Disease modelling and simulation
Despite these challenges, the consortium sought out and studied over 40 existing diseases models for mild cognitive impairment and dementia in order to come up with a new core disease model, tested against the existing datasets. The disease model, which describes the time course of disease status and tracks disease severity over time, allowed them to analyse disease trajectories and the effects of different interventions.
They produced a sophisticated and interactive data visualisation tool called the Data Cube that synthesises the data sources and different outcomes from around Europe, offering a landscape view. Users can switch between the perspectives of people with dementia, carers and health professionals, and the response is immediate. By helping researchers access more relevant information, the scientific community will be better equipped to identify and develop drugs that might be able to modify outcomes in ways that matter to the right people. It will help other stakeholders make decisions about reimbursement, the use of new technologies, as well as answer questions about better data capture.
Health economic impact models and regulatory and HTA engagement
ROADMAP carried out a review of the literature on health-related quality of life data of people with pre-dementia or dementia, and the resources used and costs incurred. With input from representatives of HTA bodies and external experts, they were able to define the specifications for an economic model for evaluating future interventions for AD.

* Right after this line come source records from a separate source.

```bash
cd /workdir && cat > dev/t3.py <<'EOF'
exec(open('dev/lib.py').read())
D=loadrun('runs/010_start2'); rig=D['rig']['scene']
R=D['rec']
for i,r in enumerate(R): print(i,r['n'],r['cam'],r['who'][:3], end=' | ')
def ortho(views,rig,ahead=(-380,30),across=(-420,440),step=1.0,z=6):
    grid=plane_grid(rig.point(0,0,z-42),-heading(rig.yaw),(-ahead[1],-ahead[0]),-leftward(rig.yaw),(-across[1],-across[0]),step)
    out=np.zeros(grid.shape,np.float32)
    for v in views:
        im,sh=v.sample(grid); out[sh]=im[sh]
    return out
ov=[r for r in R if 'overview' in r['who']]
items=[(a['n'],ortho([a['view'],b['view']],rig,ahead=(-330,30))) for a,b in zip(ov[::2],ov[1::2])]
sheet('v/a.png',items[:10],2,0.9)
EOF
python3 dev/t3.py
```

An expert group made up of people with regulatory and HTA backgrounds provided non-binding recommendations and other guidance on the principles of the use of RWE in AD in the regulatory and HTA context. In particular, they emphasised the need for defined, validated and widely-accepted outcomes that capture the early stages of AD, and tools with which to measure these outcomes. They also insisted on the importance of capturing the outcomes for carers.
Going forward, the project concluded that seeing as therapies that target the earlier phases of the disease will leave many questions unanswered about the long-term impacts on patients, caregivers and healthcare systems, there is a clear need to establish an international consensus on the disease outcomes that will help regulatory and HTA decision makers. The challenge will be to ensure that data sources across Europe are able to generate the evidence needed to support this. Filling certain gaps in the ROADMAP Data Cube would provide a step change in preparing Europe’s healthcare systems for the future disease-modifying drugs that are so urgently needed.
The project is part of IMI’s Big Data for Better Outcomes programme, which aims to facilitate the use of diverse data sources to deliver results that reflect health outcomes of treatments that are meaningful for patients, clinicians, regulators, researchers, healthcare decision-makers, and others.